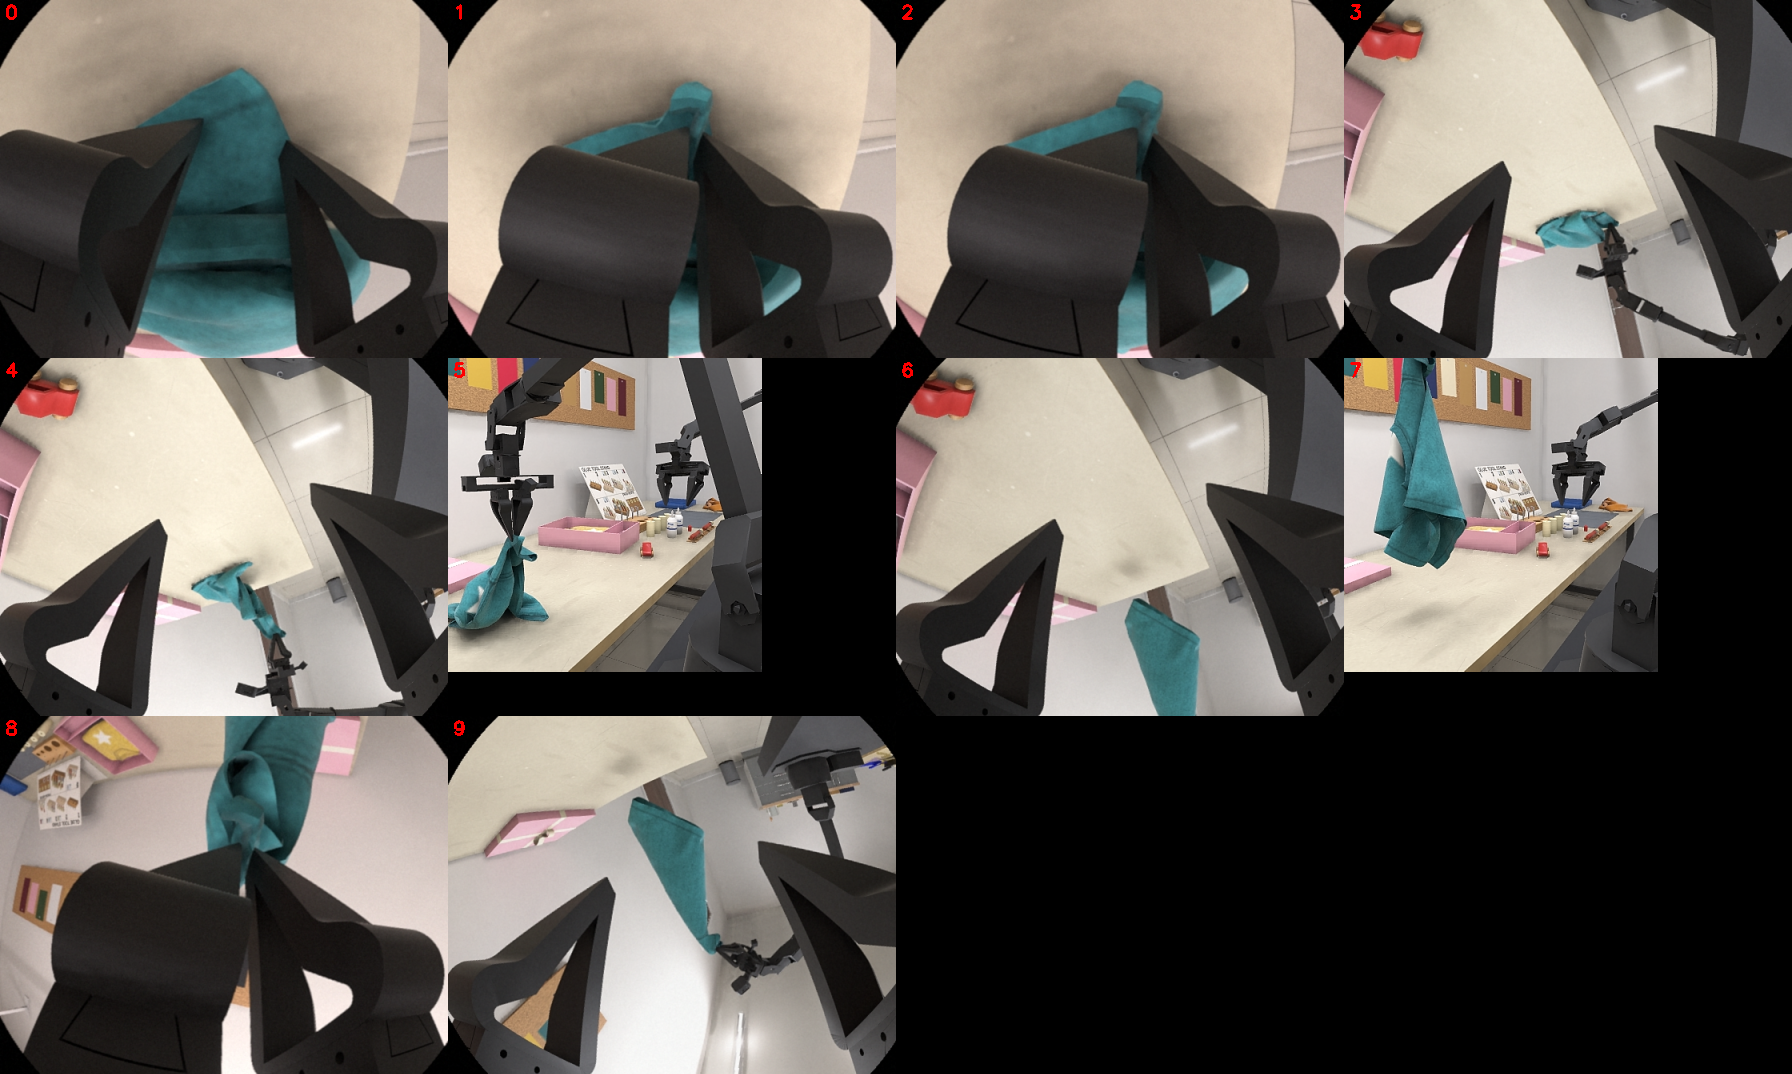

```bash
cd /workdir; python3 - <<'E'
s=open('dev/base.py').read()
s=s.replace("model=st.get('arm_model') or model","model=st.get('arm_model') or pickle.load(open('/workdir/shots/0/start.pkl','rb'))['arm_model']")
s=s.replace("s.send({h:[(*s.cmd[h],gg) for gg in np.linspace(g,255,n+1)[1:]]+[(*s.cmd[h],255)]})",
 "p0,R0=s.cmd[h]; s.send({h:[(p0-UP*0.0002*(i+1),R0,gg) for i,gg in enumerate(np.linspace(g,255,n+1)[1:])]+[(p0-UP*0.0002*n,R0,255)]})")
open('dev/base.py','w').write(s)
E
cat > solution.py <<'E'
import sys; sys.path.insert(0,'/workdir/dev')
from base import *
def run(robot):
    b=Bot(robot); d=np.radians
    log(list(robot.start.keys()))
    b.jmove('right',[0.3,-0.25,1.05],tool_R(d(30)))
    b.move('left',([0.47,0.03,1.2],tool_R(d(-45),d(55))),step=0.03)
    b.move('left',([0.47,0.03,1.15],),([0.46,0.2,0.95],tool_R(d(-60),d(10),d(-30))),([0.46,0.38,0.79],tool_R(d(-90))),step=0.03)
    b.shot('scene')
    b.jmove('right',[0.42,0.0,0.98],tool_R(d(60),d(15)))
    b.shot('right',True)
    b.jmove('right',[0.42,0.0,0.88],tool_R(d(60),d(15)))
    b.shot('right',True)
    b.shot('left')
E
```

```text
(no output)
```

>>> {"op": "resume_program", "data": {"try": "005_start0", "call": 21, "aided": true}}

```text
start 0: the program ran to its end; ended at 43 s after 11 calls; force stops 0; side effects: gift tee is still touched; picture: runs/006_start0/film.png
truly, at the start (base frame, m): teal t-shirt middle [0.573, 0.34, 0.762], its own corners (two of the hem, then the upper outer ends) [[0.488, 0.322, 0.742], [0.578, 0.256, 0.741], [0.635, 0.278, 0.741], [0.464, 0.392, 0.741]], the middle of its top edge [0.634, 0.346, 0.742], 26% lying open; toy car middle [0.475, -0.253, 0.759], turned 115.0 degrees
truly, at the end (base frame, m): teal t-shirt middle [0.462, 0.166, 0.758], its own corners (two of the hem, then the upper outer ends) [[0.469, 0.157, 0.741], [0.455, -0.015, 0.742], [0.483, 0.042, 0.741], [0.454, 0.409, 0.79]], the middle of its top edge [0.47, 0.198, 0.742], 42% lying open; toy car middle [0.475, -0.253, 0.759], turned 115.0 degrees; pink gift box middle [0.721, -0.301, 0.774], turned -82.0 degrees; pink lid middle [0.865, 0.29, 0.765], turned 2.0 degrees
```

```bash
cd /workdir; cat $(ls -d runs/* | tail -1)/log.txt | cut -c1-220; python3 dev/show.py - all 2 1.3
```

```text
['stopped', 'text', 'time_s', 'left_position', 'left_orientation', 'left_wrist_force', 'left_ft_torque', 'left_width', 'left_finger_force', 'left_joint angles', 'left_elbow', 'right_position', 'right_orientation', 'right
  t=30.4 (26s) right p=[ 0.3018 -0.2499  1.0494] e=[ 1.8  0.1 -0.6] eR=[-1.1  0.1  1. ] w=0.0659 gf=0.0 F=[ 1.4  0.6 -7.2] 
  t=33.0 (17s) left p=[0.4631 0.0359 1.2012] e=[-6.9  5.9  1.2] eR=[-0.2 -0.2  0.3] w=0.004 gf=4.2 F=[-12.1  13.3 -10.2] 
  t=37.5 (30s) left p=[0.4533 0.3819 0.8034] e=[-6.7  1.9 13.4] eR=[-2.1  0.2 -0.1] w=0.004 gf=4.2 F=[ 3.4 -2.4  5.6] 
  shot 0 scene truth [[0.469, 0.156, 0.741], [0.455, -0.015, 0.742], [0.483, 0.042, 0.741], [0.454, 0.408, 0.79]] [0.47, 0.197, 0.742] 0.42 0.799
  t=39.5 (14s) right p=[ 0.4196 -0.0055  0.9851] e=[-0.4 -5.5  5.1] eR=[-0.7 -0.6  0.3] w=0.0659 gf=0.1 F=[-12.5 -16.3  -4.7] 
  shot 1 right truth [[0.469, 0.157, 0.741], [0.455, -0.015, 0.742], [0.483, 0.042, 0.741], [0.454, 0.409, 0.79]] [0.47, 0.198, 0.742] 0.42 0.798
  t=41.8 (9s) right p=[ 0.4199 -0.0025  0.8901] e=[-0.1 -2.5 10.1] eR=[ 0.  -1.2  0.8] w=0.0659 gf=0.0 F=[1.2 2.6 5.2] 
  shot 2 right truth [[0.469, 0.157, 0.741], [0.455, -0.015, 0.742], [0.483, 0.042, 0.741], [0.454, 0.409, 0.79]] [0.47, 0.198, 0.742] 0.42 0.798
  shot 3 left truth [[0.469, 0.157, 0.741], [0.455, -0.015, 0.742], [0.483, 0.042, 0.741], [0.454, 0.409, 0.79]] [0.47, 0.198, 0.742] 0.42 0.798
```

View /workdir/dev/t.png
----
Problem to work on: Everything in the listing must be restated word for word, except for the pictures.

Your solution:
```bash
cd /workdir; python3 - <<'E'
s=open('dev/base.py').read()
s=s.replace("model=st.get('arm_model') or model","model=st.get('arm_model') or pickle.load(open('/workdir/shots/0/start.pkl','rb'))['arm_model']")
s=s.replace("s.send({h:[(*s.cmd[h],gg) for gg in np.linspace(g,255,n+1)[1:]]+[(*s.cmd[h],255)]})",
 "p0,R0=s.cmd[h]; s.send({h:[(p0-UP*0.0002*(i+1),R0,gg) for i,gg in enumerate(np.linspace(g,255,n+1)[1:])]+[(p0-UP*0.0002*n,R0,255)]})")
open('dev/base.py','w').write(s)
E
cat > solution.py <<'E'
import sys; sys.path.insert(0,'/workdir/dev')
from base import *
def run(robot):
    b=Bot(robot); d=np.radians
    log(list(robot.start.keys()))
    b.jmove('right',[0.3,-0.25,1.05],tool_R(d(30)))
    b.move('left',([0.47,0.03,1.2],tool_R(d(-45),d(55))),step=0.03)
    b.move('left',([0.47,0.03,1.15],),([0.46,0.2,0.95],tool_R(d(-60),d(10),d(-30))),([0.46,0.38,0.79],tool_R(d(-90))),step=0.03)
    b.shot('scene')
    b.jmove('right',[0.42,0.0,0.98],tool_R(d(60),d(15)))
    b.shot('right',True)
    b.jmove('right',[0.42,0.0,0.88],tool_R(d(60),d(15)))
    b.shot('right',True)
    b.shot('left')
E
```

```text
(no output)
```

>>> {"op": "resume_program", "data": {"try": "005_start0", "call": 21, "aided": true}}

```text
start 0: the program ran to its end; ended at 43 s after 11 calls; force stops 0; side effects: gift tee is still touched; picture: runs/006_start0/film.png
truly, at the start (base frame, m): teal t-shirt middle [0.573, 0.34, 0.762], its own corners (two of the hem, then the upper outer ends) [[0.488, 0.322, 0.742], [0.578, 0.256, 0.741], [0.635, 0.278, 0.741], [0.464, 0.392, 0.741]], the middle of its top edge [0.634, 0.346, 0.742], 26% lying open; toy car middle [0.475, -0.253, 0.759], turned 115.0 degrees
truly, at the end (base frame, m): teal t-shirt middle [0.462, 0.166, 0.758], its own corners (two of the hem, then the upper outer ends) [[0.469, 0.157, 0.741], [0.455, -0.015, 0.742], [0.483, 0.042, 0.741], [0.454, 0.409, 0.79]], the middle of its top edge [0.47, 0.198, 0.742], 42% lying open; toy car middle [0.475, -0.253, 0.759], turned 115.0 degrees; pink gift box middle [0.721, -0.301, 0.774], turned -82.0 degrees; pink lid middle [0.865, 0.29, 0.765], turned 2.0 degrees
```

```bash
cd /workdir; cat $(ls -d runs/* | tail -1)/log.txt | cut -c1-220; python3 dev/show.py - all 2 1.3
```

```text
['stopped', 'text', 'time_s', 'left_position', 'left_orientation', 'left_wrist_force', 'left_ft_torque', 'left_width', 'left_finger_force', 'left_joint angles', 'left_elbow', 'right_position', 'right_orientation', 'right
  t=30.4 (26s) right p=[ 0.3018 -0.2499  1.0494] e=[ 1.8  0.1 -0.6] eR=[-1.1  0.1  1. ] w=0.0659 gf=0.0 F=[ 1.4  0.6 -7.2] 
  t=33.0 (17s) left p=[0.4631 0.0359 1.2012] e=[-6.9  5.9  1.2] eR=[-0.2 -0.2  0.3] w=0.004 gf=4.2 F=[-12.1  13.3 -10.2] 
  t=37.5 (30s) left p=[0.4533 0.3819 0.8034] e=[-6.7  1.9 13.4] eR=[-2.1  0.2 -0.1] w=0.004 gf=4.2 F=[ 3.4 -2.4  5.6] 
  shot 0 scene truth [[0.469, 0.156, 0.741], [0.455, -0.015, 0.742], [0.483, 0.042, 0.741], [0.454, 0.408, 0.79]] [0.47, 0.197, 0.742] 0.42 0.799
  t=39.5 (14s) right p=[ 0.4196 -0.0055  0.9851] e=[-0.4 -5.5  5.1] eR=[-0.7 -0.6  0.3] w=0.0659 gf=0.1 F=[-12.5 -16.3  -4.7] 
  shot 1 right truth [[0.469, 0.157, 0.741], [0.455, -0.015, 0.742], [0.483, 0.042, 0.741], [0.454, 0.409, 0.79]] [0.47, 0.198, 0.742] 0.42 0.798
  t=41.8 (9s) right p=[ 0.4199 -0.0025  0.8901] e=[-0.1 -2.5 10.1] eR=[ 0.  -1.2  0.8] w=0.0659 gf=0.0 F=[1.2 2.6 5.2] 
  shot 2 right truth [[0.469, 0.157, 0.741], [0.455, -0.015, 0.742], [0.483, 0.042, 0.741], [0.454, 0.409, 0.79]] [0.47, 0.198, 0.742] 0.42 0.798
  shot 3 left truth [[0.469, 0.157, 0.741], [0.455, -0.015, 0.742], [0.483, 0.042, 0.741], [0.454, 0.409, 0.79]] [0.47, 0.198, 0.742] 0.42 0.798
```

View /workdir/dev/t.png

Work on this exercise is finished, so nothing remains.